When they were first identified in the 1920s, they were believed to be placentals and possible ancestors of the "creodonts" (a polyphyletic group of extinct carnivorous mammals from the Paleogene and Miocene), but this was later disproven. Nonetheless, deltatheroideans do converge on hyaenodontids, oxyaenids, carnivorans, dasyuromorphs, thylacoleonids and sparassodonts in many details of their dental anatomy, suggesting a carnivorous lifestyle.

==Taxonomy==
The following is a species list of Deltatheroida.

†Deltatheroida Kielan-Jaworowska 1982 [Deltatheralia Marshall & Kielan-Jaworowska 1992; Holarctidelphia Szalay 1993]
- †Pappotheriidae
  - †Pappotherium
- †Deltatheridiidae Gregory & Simpson 1926 [Deltatheridia Van Valen 1965; Nanocuridae Fox, Scott & Bryant 2007; Sulestinae Nessov 1985; Deltatheroididae Kielan-Jaworowska & Nesov 1990]
  - †Archetheridium sinense Wang & Wang, 2026
  - †Hyotheridium dobsoni Gregory & Simpson 1926
  - †Lotheridium mengi Bi et al. 2015
  - †Nanocuris improvida Fox, Scott & Bryant 2007
  - †Prodeltitheridium kalandadze Trofimov 1984
  - †Oklatheridium Davis, Cifelli & Kielan-Jaworowska 2008
    - †O. szalayi Davis, Cifelli & Kielan-Jaworowska 2008
    - †O. minax Davis & Cifelli 2011
    - †O. wiblei Cifelli & Davis 2015
  - †Atokatheridium boreni Kielan-Jaworowska & Cifelli 2001
  - †Deltatheridium Gregory & Simpson 1926
    - †D. pretrituberculare Gregory & Simpson 1926
    - †D. nesovi Averianov 1997
  - †Sulestes karakshi Nesov 1985 [Deltatherus Nesov 1997; Marsasia Nesov 1997; Deltatheroides kizylkumensis Nesov 1993; Deltatherus kizylkumensis (Nesov 1993) Nesov 1997; Marsasia aenigma Nesov 1997]
  - †Tsagandelta dashzevegi Rougier, Davis & Novacek 2015
  - †Deltatheroides cretacicus Gregory & Simpson 1926
  - †Gurbanodelta kara Ni et al. 2016

==Biology==
Deltatheroideans are thought to be carnivorous mammals, converging on hyaenodontids, oxyaenids, carnivorans, dasyuromorphs and sparassodonts in many details of their dental anatomy, suggesting a carnivorous lifestyle.

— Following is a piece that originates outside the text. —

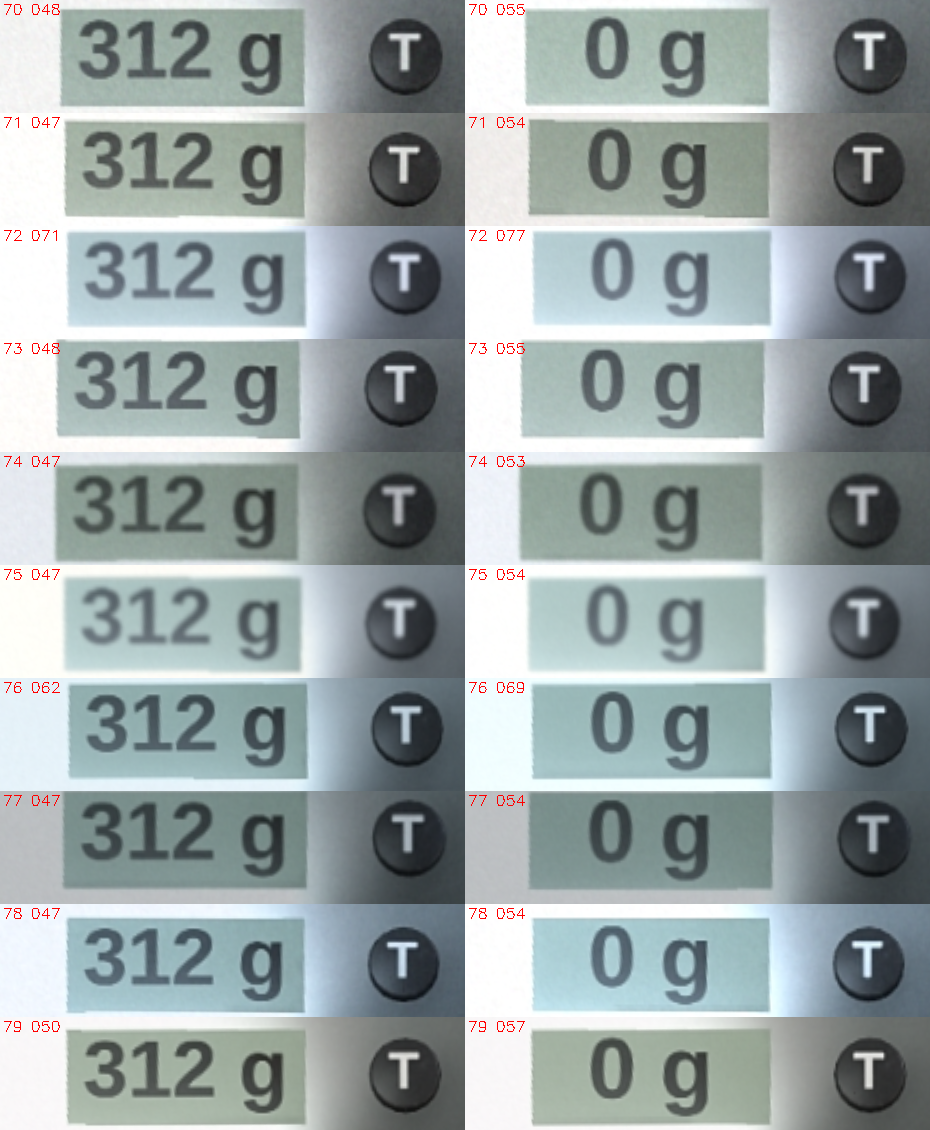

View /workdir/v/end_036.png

Deltatheroideans in this regard appear to have replaced eutriconodont mammals as the dominant carnivorous mammals of the Mesozoic, either directly through competition or occupying vacant ecological niches; in North America, Nanocuris came to succeed the larger gobiconodontids and Jugulator, while in Asia the Early Cretaceous gobiconodontid radiation is replaced in the Late Cretaceous by a deltatheroidean one. Given that all insectivorous and carnivorous mammals groups suffered heavy losses during the mid-Cretaceous, it seems likely these metatherians simply occupied niches left after the extinction of most eutriconodonts.

Evidence of direct predation on dinosaurs may be attested on a skull belonging to Archaeornithoides, which seems to have been punctured by Deltatheridium teeth and later healed.